Public television stations in Miami, Boston and San Francisco have experimented with "pledge-free months," and now the nation's flagship public television station, WNET in New York, is giving it a try.
But KCET Channel 28 in Los Angeles isn't about to climb on the bandwagon.
Most PBS stations have been reluctant to bury the on-air fund-raising drives, which some critics call "begathons." Pledge months--August, December and March--are the stations' lifeblood, raising a large chunk of the operating budget.
At WNET, the money raised through on-air badgering of viewers amounts to 25% to 33% of its total budget, and 50% of its discretionary funds. Even better, the pledge money comes with no strings attached, unlike contributions made by corporations for specific programs.
"It's just, 'Here's the money, folks, because we love you,' " Roz Kay of WNET explained.
But the way the stations raise the cash--day after day of hard-sell, on-air begging, pleading and whimpering that interrupts programs--offends viewers.
"It is irritating. It makes people nuts," said Ellen Frey of WGBH in Boston, the first station to experiment with eliminating begathons.
"People hate them," said Betty Martin of WPBT in Miami, which has begun its second pledge-free year.
"We get many letters," said Stella Giammasi of WNET. "It's kind of a dilemma. Some research shows that if we weren't irritating, people wouldn't respond. They call us with their pledge in the hope that we will shut up."
At WPBT in Miami, pledge-free months have been an overwhelming success.
"By giving our south Florida viewers this reprieve (from the on-air onslaught) we brought in 11,000 new members and we raised $3,433,676 last fiscal year," said Martin. That figure is an 18% increase over money raised the previous year.
WNET hopes to experience a little of Miami's magic this August, using a mild form of viewer blackmail. In mailings to about one million people, WNET will put it plain and simple: give enough money now, $750,000, and we'll get rid of the summer begathon.
It means that WNET must receive $84,000 a day for nine days in order for the pledge period to be canceled. Viewers will be kept informed of the totals. If viewers don't heed the call, the on-air pleading will be back.

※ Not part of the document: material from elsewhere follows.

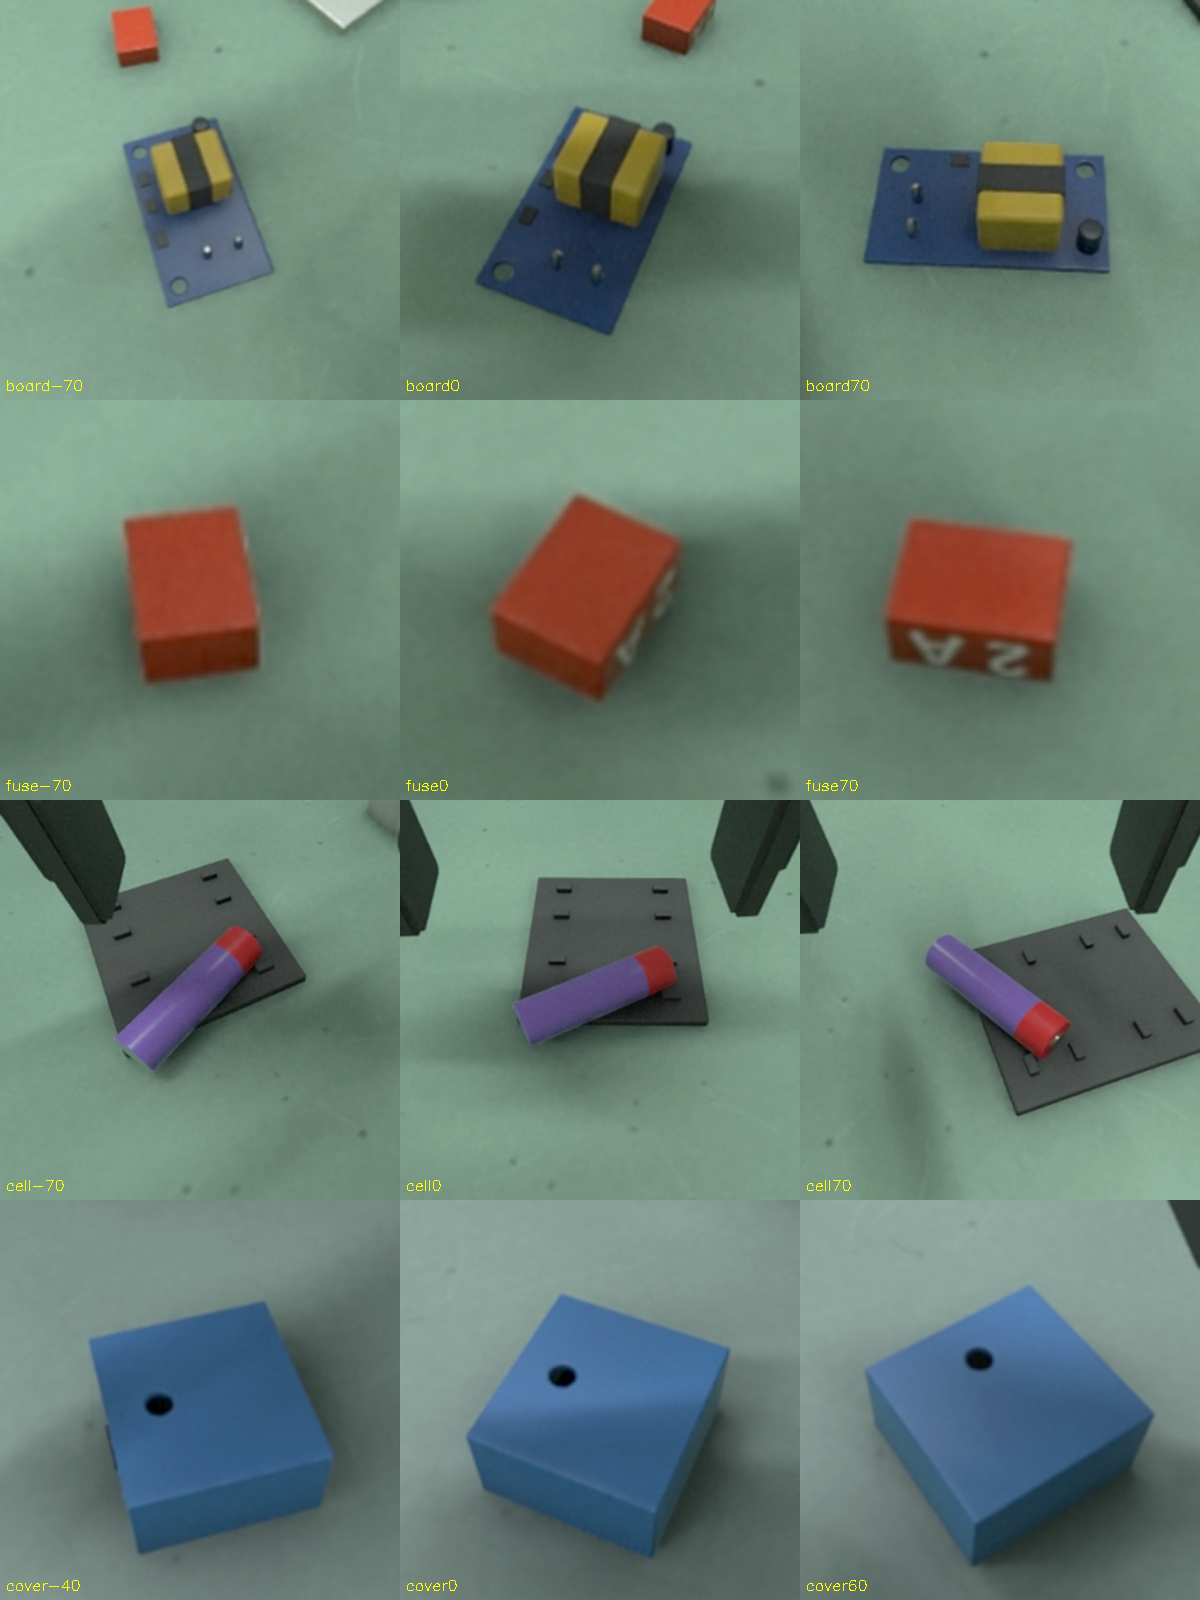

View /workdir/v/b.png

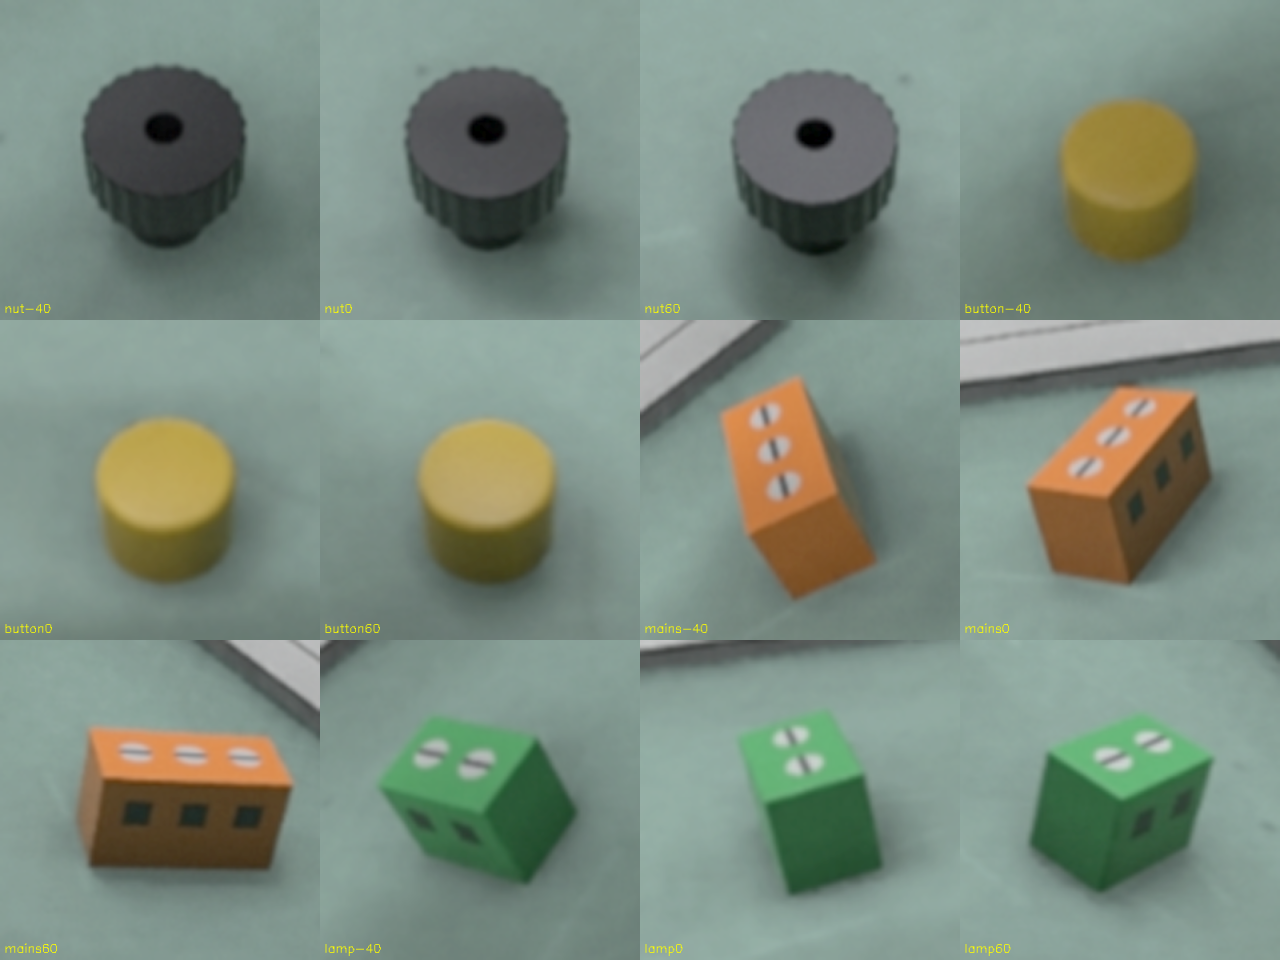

"We can't take a chance on losing $750,000," said WNET's Kay.
At KCET, however, there are no plans to abandon the Aug. 16-24 pledge drive or any others, said Donald Youpa, senior vice president for marketing and development.
"The problem with the 'no-pledge' events is that you go back to your traditional gift-giving group and ask them for another gift. You don't build in new business," Youpa said. "It's a great public relations vehicle--people say, 'What a relief!'--but there are times you've got to do things for good business reasons. The key to pledge is to get new business, not old business, and the only way you get new business is to press."
He said that KCET recently conducted a survey among its viewers--subscribers and non-subscribers alike--and found a generally high acceptance of the pledge campaigns. People didn't necessarily like them but they understood that that was one of the ways Channel 28 had to go about its business, Youpa said.
Boston's WGBH has gone back to on-air pledge drives, mainly because the campaign did not attract enough new members.